Amos Gitai, il regista-architetto
Una conversazione con Amos Gitai. Lo abbiamo incontrato alla British School at Rome, nell’ambito di Meeting Architecture, ciclo di conferenze, mostre-studio e performance realizzato in partnership con il Royal College of Art, a cura di Marina Engel
“Politica, estetica, cinema”, così titolava il flyer dell’appuntamento con il regista israeliano Amos Gitai, tenutosi lo scorso marzo alla British School at Rome. Personalità di spicco della cinematografia internazionale, Gitai è stato celebrato da diverse retrospettive istituzionali, dal Centre Pompidou di Parigi, al NFT e ICA di Londra, dal Lincoln Center di New York fino al Festival di Venezia del 2012 (dove è tornato per l’ultima edizione, nella sezione in concorso, con Ana Arabia).

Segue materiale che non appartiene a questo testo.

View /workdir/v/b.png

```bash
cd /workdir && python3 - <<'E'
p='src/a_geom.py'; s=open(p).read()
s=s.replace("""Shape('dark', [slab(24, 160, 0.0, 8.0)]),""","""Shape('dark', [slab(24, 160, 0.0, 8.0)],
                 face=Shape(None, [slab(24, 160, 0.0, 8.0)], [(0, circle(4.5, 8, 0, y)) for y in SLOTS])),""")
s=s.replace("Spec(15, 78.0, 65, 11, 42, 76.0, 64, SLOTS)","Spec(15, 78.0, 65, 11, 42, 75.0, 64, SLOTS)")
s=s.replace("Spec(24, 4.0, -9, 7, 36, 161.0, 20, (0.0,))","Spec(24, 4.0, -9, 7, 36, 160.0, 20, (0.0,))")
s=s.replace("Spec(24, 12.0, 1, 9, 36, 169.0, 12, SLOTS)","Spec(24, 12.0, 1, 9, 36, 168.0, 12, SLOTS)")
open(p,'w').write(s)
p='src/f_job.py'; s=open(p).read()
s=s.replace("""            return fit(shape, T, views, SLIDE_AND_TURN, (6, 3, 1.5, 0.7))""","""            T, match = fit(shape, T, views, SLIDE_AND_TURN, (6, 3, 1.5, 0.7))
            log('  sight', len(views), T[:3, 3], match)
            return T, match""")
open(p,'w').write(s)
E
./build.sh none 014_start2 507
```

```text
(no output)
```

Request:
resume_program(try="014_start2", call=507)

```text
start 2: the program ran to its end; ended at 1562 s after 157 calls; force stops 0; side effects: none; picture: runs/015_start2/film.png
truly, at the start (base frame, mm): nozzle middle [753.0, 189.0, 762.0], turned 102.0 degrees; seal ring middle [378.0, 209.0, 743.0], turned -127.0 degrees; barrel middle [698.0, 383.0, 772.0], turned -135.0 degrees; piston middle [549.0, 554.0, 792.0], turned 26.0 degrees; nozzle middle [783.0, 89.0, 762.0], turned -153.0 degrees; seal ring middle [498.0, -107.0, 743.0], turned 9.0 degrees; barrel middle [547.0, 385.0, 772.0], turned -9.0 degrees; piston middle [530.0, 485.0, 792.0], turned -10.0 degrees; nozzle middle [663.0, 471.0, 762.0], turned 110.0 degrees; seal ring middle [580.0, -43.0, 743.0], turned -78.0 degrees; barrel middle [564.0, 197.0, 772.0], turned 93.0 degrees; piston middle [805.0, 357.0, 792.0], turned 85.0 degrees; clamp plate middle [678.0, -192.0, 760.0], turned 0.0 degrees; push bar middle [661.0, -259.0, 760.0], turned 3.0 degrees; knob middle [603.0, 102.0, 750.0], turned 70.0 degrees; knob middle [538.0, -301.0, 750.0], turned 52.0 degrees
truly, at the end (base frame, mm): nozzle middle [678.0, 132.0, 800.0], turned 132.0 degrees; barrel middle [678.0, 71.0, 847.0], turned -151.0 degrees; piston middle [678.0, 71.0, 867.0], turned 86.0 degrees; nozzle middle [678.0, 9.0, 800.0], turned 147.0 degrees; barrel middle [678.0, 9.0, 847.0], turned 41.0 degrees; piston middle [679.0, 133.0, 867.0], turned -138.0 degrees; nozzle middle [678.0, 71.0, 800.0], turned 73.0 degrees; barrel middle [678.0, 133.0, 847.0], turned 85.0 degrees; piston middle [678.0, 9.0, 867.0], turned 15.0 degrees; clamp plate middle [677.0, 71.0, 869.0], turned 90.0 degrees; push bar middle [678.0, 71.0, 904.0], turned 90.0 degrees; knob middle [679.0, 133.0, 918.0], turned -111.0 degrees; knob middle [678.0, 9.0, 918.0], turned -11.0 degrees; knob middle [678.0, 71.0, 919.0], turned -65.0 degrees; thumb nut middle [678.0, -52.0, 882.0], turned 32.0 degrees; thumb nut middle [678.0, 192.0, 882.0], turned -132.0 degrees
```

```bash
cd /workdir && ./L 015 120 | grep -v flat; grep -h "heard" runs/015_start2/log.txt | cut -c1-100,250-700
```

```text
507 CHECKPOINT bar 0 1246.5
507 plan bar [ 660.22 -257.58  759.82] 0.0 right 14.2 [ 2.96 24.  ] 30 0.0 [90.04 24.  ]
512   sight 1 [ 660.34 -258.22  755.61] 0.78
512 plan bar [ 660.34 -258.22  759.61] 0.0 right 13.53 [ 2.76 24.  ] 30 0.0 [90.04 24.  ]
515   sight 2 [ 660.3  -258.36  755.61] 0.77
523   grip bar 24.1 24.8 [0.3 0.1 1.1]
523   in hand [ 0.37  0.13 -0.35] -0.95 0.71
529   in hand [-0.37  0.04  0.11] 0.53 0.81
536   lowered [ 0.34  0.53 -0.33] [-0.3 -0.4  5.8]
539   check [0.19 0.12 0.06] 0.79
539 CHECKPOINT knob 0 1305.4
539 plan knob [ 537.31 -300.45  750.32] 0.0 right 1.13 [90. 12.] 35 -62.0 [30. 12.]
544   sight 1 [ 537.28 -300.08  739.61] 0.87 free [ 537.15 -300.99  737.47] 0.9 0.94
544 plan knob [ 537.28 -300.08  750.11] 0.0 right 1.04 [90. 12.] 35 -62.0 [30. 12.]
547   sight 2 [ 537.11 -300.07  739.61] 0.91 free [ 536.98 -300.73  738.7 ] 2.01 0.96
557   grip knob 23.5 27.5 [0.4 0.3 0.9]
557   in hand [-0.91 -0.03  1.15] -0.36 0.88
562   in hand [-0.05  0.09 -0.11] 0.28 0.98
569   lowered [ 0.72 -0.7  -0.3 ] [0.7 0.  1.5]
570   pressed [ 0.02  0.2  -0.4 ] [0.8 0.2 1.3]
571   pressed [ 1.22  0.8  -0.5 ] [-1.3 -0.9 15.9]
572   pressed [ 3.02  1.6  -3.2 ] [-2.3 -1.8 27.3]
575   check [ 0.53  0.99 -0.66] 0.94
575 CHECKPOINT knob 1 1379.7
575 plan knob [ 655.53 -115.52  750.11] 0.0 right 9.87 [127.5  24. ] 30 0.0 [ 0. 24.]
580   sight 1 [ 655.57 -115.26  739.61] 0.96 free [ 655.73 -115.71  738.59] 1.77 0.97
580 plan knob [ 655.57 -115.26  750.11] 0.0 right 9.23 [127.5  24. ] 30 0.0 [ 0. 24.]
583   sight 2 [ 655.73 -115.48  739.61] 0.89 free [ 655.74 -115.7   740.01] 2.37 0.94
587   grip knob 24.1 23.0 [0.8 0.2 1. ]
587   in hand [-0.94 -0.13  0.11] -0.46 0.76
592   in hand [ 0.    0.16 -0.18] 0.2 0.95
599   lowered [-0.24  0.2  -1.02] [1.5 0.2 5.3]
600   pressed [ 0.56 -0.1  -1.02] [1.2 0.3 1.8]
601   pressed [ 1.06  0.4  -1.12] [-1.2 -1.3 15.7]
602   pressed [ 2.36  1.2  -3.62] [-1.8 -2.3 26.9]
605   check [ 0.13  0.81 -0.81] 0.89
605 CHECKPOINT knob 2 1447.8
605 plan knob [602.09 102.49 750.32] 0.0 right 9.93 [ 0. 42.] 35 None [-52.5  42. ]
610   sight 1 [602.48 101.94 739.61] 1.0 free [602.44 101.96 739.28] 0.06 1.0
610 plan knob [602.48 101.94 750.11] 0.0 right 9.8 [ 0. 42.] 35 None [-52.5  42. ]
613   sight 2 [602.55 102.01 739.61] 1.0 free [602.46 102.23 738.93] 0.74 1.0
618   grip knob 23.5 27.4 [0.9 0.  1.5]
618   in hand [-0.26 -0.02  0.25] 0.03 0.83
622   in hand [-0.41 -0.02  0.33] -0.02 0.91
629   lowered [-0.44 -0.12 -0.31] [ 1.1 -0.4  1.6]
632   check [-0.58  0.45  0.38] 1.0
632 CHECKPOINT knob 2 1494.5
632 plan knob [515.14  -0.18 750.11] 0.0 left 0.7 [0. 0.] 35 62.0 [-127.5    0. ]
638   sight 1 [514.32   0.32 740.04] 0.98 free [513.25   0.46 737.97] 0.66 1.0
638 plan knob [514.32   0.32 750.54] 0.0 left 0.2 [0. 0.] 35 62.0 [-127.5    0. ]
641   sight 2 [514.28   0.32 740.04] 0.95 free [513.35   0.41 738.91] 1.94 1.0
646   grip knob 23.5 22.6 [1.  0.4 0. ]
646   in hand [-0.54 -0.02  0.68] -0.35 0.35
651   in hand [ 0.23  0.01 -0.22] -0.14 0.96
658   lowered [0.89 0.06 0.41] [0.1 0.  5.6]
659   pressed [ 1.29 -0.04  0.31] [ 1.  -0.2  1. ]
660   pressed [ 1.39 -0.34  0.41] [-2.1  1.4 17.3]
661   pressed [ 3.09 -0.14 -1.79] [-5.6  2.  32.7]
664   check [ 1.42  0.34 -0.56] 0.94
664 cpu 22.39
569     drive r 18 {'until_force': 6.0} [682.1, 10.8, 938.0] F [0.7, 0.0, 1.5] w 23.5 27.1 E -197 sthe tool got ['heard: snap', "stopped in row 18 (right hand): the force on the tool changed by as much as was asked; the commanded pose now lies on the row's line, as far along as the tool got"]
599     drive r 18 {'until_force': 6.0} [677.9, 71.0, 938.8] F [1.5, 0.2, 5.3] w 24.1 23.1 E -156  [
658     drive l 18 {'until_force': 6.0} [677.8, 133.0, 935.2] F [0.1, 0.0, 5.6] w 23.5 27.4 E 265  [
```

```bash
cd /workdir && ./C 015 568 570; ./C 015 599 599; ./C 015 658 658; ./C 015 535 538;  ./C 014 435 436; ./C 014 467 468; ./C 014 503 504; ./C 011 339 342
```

La storia di questo regista è intrigante quanto particolare: figlio del noto architetto Munio Weinraub – studente della Bahuaus, è egli stesso architetto. Dopo un dottorato alla Berkeley si è concentrato sulla produzione di immagini, prima come documentarista e poi con film di finzione sempre ai limiti della sperimentazione. Nel 2012 ha fondato il primo museo di architettura di Israele, dedicandolo al padre. Contemporaneamente ha scritto e diretto sedici film a tema in cui ha indagato tematiche legate all’architettura, l’urbanistica, la conservazione e la pianificazione, incontrando architetti, sociologi, archeologi, ricercatori culturali e scrittori.
L’approccio di Gitai alla camera è estremamente personale. Sempre impegnato sul sociale ha distillato temi di carattere universale facendoli passare attraverso le esperienze di singoli individui. Ha esplorato la storia attraverso la propria genealogia, portando la sua testimonianza empirica e dividendosi tra intenti razionali e straordinario intuito: il risultato è una maniera di lavorare col cinema che instilla sempre quesiti suggestivi sulla natura dell’uomo, le sue ispirazioni e aspirazioni. Concreto per via della formazione di architetto, ma capace di utopiche e incantatorie astrazioni, Amos Gitai riesce a toccare le profondità dell’animo con la leva inconscia delle immagini e dei suoni. La musica, sempre sofisticata, la direzione degli attori e il montaggio orientato al minimo degli stacchi possibili, sono la sua cifra autoriale distintiva, sempre in bilico tra meta-narrazione e idealizzazione. Nel nostro breve incontro ci ha raccontato il suo mondo, governato dal “potere simbolico delle idee”.